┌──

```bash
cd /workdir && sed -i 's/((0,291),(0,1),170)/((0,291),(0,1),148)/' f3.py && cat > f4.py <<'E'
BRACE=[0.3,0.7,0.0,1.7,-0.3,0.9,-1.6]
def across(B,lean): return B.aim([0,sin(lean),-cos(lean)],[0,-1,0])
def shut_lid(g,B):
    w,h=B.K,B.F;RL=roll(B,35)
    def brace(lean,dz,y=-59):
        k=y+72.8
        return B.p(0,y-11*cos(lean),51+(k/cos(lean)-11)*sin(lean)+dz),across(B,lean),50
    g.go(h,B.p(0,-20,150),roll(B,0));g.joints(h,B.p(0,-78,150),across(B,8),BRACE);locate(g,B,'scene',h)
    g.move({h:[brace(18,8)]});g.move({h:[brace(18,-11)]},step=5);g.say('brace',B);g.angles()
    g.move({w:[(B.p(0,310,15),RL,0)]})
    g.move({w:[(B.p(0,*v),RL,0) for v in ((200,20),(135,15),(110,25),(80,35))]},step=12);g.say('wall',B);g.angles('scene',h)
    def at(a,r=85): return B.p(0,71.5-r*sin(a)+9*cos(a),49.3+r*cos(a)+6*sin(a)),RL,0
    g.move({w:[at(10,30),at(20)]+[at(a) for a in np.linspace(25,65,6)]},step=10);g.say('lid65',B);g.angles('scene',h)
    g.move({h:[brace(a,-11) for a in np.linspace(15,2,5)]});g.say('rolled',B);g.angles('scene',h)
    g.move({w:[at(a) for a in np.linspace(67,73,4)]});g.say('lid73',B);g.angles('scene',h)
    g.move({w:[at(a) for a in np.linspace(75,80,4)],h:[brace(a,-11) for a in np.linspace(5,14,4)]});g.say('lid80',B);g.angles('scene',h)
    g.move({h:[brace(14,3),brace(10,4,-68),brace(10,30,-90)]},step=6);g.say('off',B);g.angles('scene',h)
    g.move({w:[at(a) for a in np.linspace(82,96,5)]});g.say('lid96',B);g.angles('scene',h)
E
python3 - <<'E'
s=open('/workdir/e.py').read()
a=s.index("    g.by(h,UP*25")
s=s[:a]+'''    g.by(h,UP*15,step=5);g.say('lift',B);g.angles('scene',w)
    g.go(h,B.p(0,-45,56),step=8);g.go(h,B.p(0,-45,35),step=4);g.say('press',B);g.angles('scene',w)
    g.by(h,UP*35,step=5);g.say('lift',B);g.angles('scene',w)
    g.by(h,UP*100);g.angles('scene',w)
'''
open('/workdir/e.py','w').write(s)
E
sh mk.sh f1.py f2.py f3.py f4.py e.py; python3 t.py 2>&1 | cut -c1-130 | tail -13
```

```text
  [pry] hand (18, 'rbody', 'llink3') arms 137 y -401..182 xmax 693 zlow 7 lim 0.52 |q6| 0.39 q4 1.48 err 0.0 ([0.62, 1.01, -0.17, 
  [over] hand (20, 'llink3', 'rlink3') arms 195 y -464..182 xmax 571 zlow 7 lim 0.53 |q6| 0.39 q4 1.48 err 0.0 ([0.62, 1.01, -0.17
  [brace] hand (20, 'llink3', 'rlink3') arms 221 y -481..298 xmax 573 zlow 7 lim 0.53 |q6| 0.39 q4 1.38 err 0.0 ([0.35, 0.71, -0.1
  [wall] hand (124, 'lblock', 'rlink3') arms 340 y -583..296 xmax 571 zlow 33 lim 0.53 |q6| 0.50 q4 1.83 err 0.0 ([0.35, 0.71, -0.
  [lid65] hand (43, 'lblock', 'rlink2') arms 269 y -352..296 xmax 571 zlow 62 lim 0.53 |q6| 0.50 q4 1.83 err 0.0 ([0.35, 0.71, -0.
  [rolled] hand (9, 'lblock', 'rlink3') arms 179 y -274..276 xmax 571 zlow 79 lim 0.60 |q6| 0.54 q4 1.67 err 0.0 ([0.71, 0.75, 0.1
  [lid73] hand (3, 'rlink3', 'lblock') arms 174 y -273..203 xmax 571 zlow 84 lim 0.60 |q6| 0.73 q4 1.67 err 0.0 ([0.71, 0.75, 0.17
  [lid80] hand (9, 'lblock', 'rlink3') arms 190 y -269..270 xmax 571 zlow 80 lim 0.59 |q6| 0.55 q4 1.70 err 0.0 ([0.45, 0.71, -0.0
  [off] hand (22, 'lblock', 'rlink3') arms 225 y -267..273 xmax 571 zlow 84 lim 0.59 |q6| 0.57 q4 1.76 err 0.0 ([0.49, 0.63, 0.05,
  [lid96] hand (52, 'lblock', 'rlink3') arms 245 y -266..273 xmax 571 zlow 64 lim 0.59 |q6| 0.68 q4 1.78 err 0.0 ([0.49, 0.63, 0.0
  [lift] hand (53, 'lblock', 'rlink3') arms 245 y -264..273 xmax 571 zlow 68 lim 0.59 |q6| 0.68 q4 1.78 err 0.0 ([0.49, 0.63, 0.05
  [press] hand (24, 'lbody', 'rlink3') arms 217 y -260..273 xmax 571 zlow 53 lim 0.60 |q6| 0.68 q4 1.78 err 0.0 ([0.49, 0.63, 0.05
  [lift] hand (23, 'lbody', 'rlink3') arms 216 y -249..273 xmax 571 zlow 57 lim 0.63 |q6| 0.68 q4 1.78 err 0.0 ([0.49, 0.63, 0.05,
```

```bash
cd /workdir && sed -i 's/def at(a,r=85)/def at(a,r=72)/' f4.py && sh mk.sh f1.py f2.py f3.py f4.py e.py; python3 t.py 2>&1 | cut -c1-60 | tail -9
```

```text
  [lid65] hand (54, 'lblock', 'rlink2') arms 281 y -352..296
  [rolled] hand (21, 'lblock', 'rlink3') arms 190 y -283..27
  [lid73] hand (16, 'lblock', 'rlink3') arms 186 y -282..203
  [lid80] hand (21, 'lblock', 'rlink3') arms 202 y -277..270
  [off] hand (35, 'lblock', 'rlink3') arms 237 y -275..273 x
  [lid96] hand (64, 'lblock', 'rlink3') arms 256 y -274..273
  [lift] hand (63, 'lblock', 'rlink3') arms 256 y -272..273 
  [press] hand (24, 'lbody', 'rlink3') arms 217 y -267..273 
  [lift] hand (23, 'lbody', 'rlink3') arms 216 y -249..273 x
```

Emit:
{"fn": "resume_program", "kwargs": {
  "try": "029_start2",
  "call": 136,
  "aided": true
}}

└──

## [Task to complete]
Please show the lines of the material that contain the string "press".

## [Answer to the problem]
    g.go(h,B.p(0,-45,56),step=8);g.go(h,B.p(0,-45,35),step=4);g.say('press',B);g.angles('scene',w)
  [press] hand (24, 'lbody', 'rlink3') arms 217 y -260..273 xmax 571 zlow 53 lim 0.60 |q6| 0.68 q4 1.78 err 0.0 ([0.49, 0.63, 0.05
  [press] hand (24, 'lbody', 'rlink3') arms 217 y -267..273 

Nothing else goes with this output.